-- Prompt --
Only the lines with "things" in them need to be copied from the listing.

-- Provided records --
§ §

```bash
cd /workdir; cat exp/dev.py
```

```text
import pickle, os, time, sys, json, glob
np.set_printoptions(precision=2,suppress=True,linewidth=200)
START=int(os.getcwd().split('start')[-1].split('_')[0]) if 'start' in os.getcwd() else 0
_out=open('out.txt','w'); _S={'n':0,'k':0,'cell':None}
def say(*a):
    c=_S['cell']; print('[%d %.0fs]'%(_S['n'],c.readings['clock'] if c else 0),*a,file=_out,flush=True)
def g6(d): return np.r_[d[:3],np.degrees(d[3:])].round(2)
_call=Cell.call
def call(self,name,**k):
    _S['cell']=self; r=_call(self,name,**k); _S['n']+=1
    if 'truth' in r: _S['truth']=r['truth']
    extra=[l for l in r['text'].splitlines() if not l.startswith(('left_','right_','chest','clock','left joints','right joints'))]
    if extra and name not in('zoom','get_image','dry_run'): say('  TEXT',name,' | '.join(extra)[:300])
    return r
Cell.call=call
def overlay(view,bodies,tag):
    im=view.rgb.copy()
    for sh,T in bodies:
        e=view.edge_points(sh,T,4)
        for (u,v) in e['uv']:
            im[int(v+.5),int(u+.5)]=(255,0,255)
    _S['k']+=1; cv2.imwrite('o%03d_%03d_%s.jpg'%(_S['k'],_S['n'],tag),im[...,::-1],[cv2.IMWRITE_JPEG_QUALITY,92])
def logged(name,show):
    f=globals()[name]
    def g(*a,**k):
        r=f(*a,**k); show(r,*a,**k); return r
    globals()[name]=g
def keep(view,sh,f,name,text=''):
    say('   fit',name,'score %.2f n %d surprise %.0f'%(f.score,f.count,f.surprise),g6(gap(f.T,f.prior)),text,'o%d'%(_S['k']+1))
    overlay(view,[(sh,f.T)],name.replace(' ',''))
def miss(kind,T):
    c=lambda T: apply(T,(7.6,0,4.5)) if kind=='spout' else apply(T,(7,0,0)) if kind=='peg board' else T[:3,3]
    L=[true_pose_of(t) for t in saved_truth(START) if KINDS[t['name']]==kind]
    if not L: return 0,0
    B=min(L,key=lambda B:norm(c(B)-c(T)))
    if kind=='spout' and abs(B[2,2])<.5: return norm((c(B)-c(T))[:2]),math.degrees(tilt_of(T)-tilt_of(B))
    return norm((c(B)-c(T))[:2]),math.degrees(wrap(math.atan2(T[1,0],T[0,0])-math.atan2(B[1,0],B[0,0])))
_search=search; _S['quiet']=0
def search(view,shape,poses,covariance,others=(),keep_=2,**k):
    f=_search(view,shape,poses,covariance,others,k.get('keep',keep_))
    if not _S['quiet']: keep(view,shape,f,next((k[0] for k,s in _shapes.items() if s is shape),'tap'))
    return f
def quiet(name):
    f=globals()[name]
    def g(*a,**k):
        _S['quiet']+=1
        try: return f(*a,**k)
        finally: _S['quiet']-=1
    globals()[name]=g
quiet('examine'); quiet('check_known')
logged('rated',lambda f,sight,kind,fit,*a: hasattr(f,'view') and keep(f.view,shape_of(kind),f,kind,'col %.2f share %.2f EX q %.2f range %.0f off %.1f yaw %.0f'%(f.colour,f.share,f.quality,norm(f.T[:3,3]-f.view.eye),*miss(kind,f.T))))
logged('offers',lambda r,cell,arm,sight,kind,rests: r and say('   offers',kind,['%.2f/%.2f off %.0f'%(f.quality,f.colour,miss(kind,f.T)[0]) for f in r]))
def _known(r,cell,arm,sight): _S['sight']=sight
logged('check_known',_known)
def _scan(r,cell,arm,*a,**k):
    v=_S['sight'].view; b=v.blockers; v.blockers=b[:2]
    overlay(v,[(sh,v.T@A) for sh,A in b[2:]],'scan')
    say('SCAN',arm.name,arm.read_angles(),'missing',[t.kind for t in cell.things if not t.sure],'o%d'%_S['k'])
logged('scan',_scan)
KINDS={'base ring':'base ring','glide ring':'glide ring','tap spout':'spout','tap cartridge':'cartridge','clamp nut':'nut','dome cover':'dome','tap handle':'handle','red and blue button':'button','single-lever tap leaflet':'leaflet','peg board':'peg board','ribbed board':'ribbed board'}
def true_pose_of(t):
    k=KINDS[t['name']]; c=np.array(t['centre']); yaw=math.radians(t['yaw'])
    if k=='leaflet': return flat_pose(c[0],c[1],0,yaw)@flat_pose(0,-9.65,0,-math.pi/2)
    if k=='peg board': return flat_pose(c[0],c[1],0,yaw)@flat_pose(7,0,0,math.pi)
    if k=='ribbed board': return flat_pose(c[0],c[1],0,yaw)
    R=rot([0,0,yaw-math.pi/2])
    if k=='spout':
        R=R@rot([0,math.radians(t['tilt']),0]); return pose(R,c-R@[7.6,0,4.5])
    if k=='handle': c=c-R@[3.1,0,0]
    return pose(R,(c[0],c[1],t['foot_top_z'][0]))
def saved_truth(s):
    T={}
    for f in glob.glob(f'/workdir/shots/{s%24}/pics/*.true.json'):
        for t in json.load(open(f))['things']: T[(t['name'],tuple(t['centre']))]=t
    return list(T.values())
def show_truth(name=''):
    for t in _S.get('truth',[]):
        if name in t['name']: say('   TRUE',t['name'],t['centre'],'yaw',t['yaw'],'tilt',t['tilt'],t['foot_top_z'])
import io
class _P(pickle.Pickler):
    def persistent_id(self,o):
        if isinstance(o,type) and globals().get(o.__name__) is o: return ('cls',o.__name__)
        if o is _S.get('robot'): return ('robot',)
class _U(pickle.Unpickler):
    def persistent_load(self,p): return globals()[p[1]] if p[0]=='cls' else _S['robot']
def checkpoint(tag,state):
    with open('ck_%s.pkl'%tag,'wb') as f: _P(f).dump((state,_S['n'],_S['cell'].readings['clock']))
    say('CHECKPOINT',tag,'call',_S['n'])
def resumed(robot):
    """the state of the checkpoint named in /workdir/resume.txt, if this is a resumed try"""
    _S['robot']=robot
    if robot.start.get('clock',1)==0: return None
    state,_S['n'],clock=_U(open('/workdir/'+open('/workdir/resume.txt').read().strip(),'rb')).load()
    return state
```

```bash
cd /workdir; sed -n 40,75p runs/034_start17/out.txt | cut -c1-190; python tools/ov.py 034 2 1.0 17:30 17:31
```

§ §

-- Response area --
    say('SCAN',arm.name,arm.read_angles(),'missing',[t.kind for t in cell.things if not t.sure],'o%d'%_S['k'])
        for t in json.load(open(f))['things']: T[(t['name'],tuple(t['centre']))]=t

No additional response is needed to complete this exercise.